The project includes crossing four fjords with tunnels and bridges and upgrading and re-routing roads on the islands to meet national standards. A total of seven islands is connected to the mainland using two existing bridges and by building three new bridges, a causeway using fill, and three undersea tunnels. The islands, from north to south, are Finnøya, Harøya, Fjørtofta, Skuløya, Haramsøya, Hestøya, and Lepsøya. The entire connection opened on 27 August 2022. The new construction includes:
- The Lepsøy Bridge, Lauvøy Bridge, and Hamnaskjersund Bridge connect the mainland to the island of Lepsøya and to the small island of Hestøya. The three bridges will be part of a 2735 m long causeway built with fill in the rather shallow water. A roundabout is built part-way between the mainland and the two islands. This connection opened for public traffic on 18 december 2021.

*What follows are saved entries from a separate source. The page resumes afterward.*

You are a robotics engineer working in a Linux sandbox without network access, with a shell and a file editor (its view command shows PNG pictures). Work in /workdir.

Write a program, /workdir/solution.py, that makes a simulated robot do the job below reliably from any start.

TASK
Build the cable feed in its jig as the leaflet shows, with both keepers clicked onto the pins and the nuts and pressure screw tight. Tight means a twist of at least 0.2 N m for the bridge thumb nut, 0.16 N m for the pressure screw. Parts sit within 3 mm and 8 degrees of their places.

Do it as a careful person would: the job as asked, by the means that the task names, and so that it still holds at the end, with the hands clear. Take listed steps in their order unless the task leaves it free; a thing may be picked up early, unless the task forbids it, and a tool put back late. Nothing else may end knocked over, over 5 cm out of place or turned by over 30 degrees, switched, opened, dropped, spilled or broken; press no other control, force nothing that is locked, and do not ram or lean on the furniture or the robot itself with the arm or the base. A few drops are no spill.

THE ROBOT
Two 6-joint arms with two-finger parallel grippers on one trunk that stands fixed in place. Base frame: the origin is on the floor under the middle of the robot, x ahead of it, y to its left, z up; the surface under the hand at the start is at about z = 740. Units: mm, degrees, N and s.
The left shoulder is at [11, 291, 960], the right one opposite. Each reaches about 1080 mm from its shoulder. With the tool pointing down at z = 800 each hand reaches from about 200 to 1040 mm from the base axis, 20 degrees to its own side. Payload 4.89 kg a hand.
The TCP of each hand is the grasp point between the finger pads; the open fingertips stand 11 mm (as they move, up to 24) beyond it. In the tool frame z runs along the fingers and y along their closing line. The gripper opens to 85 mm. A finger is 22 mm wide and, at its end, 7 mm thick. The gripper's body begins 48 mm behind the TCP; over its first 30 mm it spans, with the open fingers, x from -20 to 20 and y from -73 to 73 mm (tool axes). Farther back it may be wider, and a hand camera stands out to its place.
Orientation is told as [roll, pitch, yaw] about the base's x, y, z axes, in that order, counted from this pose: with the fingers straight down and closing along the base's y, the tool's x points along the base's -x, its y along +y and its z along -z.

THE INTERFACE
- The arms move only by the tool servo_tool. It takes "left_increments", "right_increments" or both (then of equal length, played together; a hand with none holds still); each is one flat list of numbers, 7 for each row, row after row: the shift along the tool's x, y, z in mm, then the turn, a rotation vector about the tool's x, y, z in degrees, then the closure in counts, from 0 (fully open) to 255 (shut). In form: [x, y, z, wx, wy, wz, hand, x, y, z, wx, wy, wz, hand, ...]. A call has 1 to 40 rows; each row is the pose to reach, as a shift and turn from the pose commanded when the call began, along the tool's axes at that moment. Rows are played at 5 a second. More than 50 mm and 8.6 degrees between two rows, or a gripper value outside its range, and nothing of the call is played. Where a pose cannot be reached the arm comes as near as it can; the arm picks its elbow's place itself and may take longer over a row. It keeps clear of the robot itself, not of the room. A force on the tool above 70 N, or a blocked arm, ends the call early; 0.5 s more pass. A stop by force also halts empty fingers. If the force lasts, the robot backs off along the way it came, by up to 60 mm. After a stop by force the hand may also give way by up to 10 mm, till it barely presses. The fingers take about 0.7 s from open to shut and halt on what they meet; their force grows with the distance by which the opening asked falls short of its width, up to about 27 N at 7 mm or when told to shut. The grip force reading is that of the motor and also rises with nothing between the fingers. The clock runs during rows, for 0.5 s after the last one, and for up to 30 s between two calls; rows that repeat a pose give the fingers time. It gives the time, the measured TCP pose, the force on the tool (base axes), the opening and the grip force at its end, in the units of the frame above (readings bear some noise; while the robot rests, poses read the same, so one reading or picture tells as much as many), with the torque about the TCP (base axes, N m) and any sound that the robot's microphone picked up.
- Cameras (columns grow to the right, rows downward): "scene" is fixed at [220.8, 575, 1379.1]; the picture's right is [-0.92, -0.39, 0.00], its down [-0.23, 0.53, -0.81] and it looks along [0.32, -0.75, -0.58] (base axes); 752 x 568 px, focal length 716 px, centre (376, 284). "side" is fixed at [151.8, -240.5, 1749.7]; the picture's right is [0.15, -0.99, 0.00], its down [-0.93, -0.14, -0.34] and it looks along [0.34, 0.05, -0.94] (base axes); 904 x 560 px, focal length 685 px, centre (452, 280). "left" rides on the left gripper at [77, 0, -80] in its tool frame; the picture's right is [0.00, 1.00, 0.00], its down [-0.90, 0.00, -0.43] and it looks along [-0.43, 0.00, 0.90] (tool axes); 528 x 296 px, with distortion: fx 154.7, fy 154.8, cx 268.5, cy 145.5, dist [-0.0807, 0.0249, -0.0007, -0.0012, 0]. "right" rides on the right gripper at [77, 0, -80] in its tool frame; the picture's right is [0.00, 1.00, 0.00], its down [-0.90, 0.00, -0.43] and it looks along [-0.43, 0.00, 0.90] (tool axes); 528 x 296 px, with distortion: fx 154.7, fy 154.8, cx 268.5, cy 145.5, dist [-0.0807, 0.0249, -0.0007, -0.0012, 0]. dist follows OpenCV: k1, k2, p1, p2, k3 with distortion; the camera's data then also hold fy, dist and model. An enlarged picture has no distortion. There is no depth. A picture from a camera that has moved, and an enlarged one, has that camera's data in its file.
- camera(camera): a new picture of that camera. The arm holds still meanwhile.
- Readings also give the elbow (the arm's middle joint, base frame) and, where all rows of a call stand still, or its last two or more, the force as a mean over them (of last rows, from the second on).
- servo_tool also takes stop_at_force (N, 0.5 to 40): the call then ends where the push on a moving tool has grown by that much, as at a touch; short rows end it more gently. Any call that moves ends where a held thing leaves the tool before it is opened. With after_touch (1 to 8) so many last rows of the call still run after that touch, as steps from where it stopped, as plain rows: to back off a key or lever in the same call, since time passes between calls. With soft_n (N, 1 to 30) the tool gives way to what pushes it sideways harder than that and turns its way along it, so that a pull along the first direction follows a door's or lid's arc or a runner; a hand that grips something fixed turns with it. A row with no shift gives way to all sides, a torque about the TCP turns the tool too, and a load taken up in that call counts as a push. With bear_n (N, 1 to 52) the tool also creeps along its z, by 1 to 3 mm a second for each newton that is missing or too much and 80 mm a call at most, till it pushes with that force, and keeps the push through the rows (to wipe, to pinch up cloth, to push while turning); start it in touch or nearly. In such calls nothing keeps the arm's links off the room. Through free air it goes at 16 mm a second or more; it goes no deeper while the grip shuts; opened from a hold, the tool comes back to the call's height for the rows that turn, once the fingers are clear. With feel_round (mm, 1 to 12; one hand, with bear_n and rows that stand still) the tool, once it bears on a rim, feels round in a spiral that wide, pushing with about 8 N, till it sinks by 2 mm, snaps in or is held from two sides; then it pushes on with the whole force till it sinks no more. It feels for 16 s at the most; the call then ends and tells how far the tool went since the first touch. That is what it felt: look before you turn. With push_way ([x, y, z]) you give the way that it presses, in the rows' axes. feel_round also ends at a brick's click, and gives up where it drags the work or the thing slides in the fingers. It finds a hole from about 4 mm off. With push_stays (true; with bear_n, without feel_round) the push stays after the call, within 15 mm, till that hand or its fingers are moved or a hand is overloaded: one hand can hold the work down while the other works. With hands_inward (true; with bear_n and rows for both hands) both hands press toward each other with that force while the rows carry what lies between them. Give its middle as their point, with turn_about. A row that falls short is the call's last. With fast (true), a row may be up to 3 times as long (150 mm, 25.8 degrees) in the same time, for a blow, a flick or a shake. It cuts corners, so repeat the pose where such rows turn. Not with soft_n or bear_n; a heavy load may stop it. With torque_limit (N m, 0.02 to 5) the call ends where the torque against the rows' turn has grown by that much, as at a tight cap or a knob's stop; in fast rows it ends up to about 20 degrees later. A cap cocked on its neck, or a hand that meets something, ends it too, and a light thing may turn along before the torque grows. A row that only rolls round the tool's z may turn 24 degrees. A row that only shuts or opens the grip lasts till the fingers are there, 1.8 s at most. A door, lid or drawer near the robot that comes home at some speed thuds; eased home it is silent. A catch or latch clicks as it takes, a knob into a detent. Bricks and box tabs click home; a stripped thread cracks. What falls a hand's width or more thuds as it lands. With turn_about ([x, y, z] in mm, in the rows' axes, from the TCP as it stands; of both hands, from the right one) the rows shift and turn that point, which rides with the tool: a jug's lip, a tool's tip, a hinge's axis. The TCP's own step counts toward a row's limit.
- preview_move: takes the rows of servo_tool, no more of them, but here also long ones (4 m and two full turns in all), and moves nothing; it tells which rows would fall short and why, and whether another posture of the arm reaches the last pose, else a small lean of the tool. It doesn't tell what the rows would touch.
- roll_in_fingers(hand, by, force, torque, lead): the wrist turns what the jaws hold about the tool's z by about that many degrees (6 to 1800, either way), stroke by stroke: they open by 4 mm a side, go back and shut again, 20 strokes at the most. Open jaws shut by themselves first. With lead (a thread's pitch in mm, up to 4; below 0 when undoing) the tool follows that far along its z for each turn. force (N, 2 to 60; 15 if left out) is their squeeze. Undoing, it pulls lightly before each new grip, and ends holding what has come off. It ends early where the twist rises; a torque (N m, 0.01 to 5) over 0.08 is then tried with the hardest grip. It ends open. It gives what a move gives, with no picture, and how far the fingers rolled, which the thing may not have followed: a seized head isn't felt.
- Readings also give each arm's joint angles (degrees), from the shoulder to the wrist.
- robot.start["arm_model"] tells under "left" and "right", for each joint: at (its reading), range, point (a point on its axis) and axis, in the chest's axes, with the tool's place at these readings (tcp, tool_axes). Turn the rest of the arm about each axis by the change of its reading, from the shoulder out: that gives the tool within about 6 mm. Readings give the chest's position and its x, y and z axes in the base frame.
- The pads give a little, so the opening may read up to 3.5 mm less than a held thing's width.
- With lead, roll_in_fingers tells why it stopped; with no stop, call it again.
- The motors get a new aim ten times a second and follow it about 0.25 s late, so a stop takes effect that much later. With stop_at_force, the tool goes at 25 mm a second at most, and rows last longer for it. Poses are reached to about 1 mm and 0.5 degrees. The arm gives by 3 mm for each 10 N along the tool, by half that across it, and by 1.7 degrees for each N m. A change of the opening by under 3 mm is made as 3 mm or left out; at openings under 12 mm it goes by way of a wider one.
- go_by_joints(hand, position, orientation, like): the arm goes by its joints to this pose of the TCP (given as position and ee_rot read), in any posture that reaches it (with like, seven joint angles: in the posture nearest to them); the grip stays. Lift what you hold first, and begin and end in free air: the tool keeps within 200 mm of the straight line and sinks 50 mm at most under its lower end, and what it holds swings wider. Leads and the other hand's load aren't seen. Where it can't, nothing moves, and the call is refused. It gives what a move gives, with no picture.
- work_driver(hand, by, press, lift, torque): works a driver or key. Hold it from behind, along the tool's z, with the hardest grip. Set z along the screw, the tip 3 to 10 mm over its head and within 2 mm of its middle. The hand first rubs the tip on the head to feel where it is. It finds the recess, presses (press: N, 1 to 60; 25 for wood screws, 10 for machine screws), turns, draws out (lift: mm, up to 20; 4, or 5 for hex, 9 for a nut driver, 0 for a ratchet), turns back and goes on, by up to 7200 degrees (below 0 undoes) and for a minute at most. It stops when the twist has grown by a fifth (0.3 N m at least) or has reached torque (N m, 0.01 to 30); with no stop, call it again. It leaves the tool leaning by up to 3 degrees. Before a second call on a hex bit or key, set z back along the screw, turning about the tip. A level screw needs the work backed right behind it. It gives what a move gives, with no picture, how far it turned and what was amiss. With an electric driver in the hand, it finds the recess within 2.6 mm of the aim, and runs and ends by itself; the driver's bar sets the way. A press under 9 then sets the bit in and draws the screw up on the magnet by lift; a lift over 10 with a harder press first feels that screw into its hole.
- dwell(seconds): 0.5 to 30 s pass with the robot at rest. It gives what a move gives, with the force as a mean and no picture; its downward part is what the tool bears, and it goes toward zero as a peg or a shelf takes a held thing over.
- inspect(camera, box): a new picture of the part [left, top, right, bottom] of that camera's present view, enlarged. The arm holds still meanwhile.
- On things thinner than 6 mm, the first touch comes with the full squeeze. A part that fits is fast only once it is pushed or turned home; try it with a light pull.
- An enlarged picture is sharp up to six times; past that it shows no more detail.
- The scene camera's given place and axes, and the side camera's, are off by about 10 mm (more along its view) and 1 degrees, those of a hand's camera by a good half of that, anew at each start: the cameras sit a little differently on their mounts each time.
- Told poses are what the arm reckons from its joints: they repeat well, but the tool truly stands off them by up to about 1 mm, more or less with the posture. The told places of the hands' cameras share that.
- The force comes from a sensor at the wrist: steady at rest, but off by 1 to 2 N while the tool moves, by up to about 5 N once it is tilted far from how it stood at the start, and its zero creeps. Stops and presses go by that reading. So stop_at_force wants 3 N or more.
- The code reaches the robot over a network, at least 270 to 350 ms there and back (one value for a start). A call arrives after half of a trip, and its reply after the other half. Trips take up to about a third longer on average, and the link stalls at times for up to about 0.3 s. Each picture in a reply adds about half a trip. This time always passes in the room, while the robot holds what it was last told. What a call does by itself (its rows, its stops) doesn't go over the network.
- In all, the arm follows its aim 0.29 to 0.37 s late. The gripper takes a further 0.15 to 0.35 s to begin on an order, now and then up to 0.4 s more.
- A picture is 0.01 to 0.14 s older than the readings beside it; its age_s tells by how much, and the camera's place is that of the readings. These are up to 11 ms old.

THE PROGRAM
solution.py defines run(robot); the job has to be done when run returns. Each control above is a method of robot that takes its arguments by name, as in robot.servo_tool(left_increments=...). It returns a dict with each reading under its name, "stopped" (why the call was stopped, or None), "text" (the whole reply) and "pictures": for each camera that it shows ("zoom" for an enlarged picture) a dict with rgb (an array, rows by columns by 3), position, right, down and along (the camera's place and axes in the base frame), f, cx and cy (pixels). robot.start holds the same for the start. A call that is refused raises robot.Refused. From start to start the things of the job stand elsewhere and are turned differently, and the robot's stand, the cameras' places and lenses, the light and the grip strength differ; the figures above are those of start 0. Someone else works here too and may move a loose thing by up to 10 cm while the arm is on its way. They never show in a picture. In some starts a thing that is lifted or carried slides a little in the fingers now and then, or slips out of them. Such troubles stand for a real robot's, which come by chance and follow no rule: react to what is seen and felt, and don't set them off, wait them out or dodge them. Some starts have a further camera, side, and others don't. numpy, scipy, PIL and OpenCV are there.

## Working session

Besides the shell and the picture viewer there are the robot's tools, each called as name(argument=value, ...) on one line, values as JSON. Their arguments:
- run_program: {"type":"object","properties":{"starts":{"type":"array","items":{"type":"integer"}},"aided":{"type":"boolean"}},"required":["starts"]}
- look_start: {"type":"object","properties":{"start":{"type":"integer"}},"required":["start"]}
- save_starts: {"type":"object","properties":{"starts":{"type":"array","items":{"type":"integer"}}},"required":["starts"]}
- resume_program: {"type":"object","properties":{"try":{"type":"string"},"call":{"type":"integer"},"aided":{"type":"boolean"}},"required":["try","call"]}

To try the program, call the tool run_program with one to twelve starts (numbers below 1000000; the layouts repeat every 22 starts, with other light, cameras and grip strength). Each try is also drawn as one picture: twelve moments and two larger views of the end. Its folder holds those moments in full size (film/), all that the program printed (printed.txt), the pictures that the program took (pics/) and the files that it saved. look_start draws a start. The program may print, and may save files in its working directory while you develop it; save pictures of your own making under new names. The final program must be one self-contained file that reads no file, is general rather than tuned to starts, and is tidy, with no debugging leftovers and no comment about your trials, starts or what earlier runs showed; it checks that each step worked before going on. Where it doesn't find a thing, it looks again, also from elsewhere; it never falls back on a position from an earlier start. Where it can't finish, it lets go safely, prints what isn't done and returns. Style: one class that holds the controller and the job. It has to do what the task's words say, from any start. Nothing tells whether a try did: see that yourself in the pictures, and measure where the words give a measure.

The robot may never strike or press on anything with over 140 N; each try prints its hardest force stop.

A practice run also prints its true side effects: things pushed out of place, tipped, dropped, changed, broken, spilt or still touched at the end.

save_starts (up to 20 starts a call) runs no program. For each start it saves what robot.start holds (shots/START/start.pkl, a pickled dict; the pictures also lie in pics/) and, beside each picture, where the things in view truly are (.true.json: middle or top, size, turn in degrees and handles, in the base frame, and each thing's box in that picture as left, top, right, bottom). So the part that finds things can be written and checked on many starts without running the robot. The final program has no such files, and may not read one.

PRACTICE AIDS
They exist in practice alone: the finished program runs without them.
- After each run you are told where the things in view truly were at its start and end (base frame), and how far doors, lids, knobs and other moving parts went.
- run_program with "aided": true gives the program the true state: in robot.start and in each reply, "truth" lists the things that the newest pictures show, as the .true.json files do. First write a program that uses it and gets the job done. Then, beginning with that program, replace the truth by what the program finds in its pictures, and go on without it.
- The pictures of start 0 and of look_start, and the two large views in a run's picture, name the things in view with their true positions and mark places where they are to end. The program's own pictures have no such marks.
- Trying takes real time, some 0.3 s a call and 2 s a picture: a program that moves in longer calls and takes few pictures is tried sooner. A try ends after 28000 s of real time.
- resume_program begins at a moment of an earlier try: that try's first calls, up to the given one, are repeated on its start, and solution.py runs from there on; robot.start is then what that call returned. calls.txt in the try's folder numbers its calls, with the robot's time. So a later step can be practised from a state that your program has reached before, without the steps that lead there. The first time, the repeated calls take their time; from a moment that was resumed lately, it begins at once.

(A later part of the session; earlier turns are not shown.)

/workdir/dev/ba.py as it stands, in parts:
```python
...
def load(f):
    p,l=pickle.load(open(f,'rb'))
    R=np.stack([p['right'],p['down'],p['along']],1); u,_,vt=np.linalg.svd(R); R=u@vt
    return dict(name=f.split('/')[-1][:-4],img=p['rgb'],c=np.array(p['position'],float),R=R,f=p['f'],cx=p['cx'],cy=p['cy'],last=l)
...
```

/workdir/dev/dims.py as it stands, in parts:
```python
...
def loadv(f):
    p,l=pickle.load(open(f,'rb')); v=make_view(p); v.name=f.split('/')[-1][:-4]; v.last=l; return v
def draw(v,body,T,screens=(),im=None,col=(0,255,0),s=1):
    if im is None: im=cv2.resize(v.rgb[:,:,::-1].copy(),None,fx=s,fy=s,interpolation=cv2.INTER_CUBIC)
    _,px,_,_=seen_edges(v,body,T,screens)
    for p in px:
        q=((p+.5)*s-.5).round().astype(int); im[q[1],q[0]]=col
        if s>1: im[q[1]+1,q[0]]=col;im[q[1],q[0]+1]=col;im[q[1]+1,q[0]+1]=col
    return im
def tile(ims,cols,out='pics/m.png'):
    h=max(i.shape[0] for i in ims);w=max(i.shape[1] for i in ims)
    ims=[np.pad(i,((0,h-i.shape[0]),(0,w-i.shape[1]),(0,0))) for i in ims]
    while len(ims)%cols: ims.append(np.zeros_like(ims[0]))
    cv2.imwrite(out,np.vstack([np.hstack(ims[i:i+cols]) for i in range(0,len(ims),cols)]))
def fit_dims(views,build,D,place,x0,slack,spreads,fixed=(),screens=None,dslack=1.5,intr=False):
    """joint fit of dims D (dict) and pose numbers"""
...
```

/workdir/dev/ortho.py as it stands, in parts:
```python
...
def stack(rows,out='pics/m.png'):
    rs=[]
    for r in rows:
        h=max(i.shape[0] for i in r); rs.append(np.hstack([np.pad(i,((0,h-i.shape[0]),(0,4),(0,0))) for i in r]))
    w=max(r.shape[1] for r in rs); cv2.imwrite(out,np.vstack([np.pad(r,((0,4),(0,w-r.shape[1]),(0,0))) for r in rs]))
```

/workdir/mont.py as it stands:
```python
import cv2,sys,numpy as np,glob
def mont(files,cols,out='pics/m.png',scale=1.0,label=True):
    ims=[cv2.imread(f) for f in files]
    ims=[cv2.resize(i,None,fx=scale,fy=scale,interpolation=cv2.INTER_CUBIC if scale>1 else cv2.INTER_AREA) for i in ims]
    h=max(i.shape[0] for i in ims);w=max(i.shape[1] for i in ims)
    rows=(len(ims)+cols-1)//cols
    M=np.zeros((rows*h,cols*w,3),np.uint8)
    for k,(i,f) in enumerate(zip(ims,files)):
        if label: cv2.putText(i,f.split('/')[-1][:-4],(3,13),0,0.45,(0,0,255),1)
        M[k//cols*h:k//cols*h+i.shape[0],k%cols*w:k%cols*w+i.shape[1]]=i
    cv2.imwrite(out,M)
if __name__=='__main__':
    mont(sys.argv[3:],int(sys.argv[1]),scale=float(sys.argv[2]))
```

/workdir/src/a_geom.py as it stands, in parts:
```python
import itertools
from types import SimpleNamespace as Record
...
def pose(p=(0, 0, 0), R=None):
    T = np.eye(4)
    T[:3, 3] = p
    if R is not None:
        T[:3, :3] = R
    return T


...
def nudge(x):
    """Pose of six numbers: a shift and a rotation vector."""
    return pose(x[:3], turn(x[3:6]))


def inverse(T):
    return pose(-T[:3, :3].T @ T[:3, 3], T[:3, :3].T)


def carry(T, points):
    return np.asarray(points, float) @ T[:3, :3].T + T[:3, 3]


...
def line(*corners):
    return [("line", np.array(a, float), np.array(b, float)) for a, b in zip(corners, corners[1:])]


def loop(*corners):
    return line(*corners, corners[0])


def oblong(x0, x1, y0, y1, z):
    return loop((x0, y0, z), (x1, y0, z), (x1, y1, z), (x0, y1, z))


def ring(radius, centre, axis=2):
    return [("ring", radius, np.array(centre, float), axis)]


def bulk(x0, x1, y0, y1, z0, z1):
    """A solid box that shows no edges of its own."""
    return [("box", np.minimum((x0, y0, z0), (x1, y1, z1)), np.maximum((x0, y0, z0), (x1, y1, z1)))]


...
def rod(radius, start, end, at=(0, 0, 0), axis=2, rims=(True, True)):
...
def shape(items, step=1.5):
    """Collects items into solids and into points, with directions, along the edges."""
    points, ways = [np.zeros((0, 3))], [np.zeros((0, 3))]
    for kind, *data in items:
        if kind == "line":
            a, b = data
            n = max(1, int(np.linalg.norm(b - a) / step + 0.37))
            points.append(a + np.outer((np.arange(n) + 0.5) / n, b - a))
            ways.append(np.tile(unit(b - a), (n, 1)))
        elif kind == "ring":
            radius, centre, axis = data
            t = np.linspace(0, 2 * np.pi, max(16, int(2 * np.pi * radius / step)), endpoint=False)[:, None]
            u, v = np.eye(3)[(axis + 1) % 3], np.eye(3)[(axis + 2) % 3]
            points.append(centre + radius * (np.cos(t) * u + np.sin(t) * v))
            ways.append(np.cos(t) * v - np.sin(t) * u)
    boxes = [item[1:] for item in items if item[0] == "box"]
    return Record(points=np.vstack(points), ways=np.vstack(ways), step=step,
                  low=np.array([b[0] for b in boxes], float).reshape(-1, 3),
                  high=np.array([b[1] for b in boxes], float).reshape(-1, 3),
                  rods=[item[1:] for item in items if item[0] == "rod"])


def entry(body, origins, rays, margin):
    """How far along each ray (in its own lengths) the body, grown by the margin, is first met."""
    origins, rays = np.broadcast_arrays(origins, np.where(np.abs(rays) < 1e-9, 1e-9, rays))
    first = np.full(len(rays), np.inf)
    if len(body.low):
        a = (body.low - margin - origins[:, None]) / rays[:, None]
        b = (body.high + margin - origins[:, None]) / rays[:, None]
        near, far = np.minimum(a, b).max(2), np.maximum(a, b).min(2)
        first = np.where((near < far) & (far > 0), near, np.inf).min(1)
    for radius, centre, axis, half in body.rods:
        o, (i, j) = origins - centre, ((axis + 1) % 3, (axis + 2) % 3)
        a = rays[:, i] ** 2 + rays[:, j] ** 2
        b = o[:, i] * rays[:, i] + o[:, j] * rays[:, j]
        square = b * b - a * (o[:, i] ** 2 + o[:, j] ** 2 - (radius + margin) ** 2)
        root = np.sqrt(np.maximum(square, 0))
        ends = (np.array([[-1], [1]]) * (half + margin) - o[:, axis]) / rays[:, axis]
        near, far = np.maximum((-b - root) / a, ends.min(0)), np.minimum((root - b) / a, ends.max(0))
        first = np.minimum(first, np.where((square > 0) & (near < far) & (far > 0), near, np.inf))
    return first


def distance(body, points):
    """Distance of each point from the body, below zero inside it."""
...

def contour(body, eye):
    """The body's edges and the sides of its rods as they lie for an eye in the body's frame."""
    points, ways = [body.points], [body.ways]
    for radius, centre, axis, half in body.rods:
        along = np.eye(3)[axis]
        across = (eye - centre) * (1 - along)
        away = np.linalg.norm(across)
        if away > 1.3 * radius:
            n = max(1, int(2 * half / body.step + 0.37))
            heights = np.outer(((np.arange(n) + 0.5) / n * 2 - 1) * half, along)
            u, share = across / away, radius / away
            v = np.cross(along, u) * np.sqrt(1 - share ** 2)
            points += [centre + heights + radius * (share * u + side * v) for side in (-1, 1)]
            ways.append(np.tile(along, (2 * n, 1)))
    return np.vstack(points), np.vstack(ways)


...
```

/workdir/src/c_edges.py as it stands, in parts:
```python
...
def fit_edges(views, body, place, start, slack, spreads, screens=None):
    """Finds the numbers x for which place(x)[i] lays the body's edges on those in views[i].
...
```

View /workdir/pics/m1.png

- The 3500 m long Haramsfjord Tunnel connects the island of Haramsøya to the small island of Hestøya and the bridge network connecting to the mainland and Lepsøya.
- The 5730 m long Nogvafjord Tunnel connects the island to Fjørtofta to the island of Skuløya (which was already connected to Haramsøya island by a bridge).
- The 3680 m long Fjørtoftfjord Tunnel connects the island of Harøya to the island of Fjørtofta. Harøya was already connected to the island of Finnøya by a bridge.